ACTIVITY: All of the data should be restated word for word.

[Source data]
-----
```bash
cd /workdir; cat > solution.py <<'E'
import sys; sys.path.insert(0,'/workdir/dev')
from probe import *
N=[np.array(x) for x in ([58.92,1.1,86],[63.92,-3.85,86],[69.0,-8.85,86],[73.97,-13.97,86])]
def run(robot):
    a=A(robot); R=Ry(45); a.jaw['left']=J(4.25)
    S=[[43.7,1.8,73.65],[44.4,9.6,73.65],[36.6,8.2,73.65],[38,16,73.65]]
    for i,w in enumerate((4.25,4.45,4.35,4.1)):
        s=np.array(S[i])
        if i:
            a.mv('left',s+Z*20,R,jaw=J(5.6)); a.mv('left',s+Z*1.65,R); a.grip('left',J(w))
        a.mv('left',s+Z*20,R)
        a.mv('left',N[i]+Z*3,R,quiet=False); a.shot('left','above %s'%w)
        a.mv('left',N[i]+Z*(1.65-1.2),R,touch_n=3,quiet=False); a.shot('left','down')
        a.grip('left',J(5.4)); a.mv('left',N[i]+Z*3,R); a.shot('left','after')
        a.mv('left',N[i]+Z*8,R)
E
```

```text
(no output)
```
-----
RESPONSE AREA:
```bash
cd /workdir; cat > solution.py <<'E'
import sys; sys.path.insert(0,'/workdir/dev')
from probe import *
N=[np.array(x) for x in ([58.92,1.1,86],[63.92,-3.85,86],[69.0,-8.85,86],[73.97,-13.97,86])]
def run(robot):
    a=A(robot); R=Ry(45); a.jaw['left']=J(4.25)
    S=[[43.7,1.8,73.65],[44.4,9.6,73.65],[36.6,8.2,73.65],[38,16,73.65]]
    for i,w in enumerate((4.25,4.45,4.35,4.1)):
        s=np.array(S[i])
        if i:
            a.mv('left',s+Z*20,R,jaw=J(5.6)); a.mv('left',s+Z*1.65,R); a.grip('left',J(w))
        a.mv('left',s+Z*20,R)
        a.mv('left',N[i]+Z*3,R,quiet=False); a.shot('left','above %s'%w)
        a.mv('left',N[i]+Z*(1.65-1.2),R,touch_n=3,quiet=False); a.shot('left','down')
        a.grip('left',J(5.4)); a.mv('left',N[i]+Z*3,R); a.shot('left','after')
        a.mv('left',N[i]+Z*8,R)
E
```

```text
(no output)
```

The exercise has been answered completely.